Abstract:
We herein report a novel de novo KCNH5 variant in a patient with refractory epileptic encephalopathy. The patient exhibited seizures at 1 year and 7 months old, which gradually worsened, leading to a bedridden status. Brain magnetic resonance imaging (MRI) showed cerebral atrophy and cerebellar hypoplasia. A trio whole-exome sequence analysis identified a de novo heterozygous c.640A>C, p.Lys214Gln variant in KCNH5 that was predicted to be deleterious. Recent studies have linked KCNH5 to various epileptic encephalopathies, with many patients showing normal MRI findings.

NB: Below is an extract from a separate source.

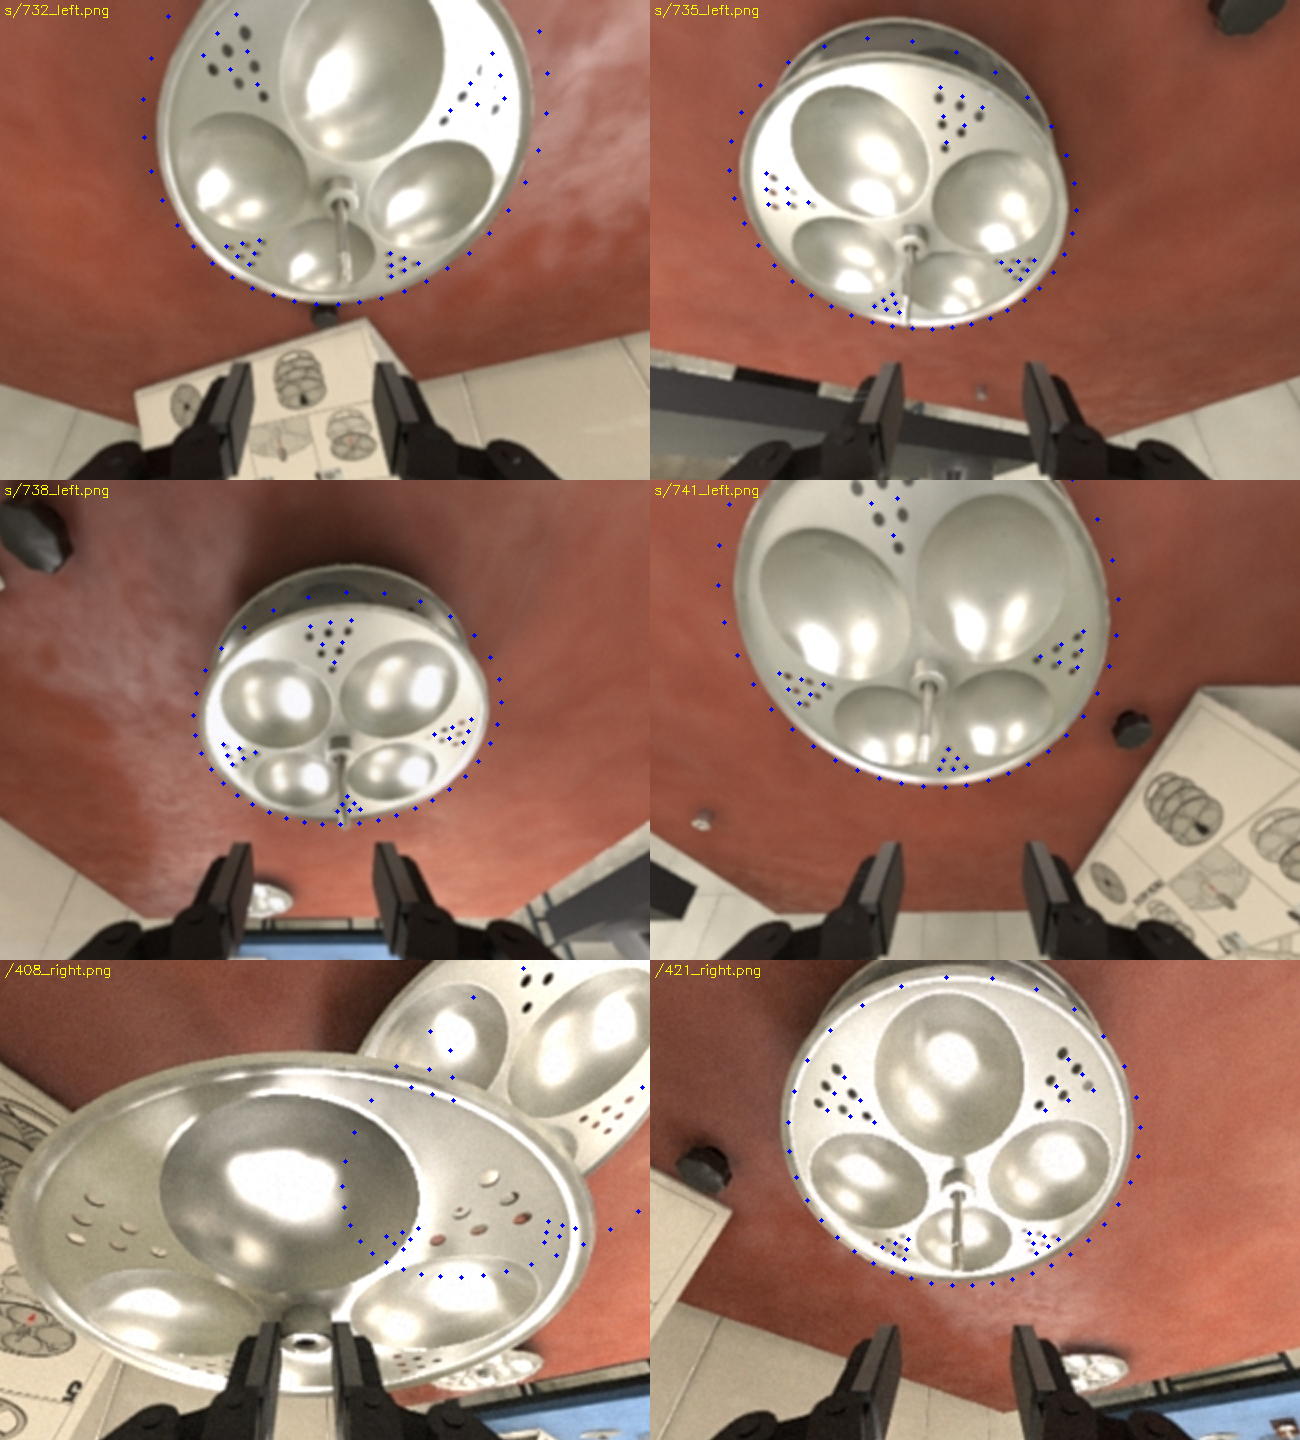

The present case expands the clinical spectrum of the disease, as it is characterized by severe neurological prognosis, cerebral atrophy, and cerebellar hypoplasia.
摘要:
我们在此报告了难治性癫痫性脑病患者的新型从头KCNH5变体。患者在1岁零7个月时出现癫痫发作,逐渐恶化,导致卧床不起。脑磁共振成像(MRI)显示脑萎缩和小脑发育不全。三重全外显子组序列分析确定了从头杂合c.640A>C,KCNH5中的p.Lys214Gln变体被预测为有害的。最近的研究已经将KCNH5与各种癫痫性脑病联系起来,许多患者表现出正常的MRI表现。本病例扩大了该疾病的临床范围,因为它的特点是严重的神经系统预后,脑萎缩,和小脑发育不全.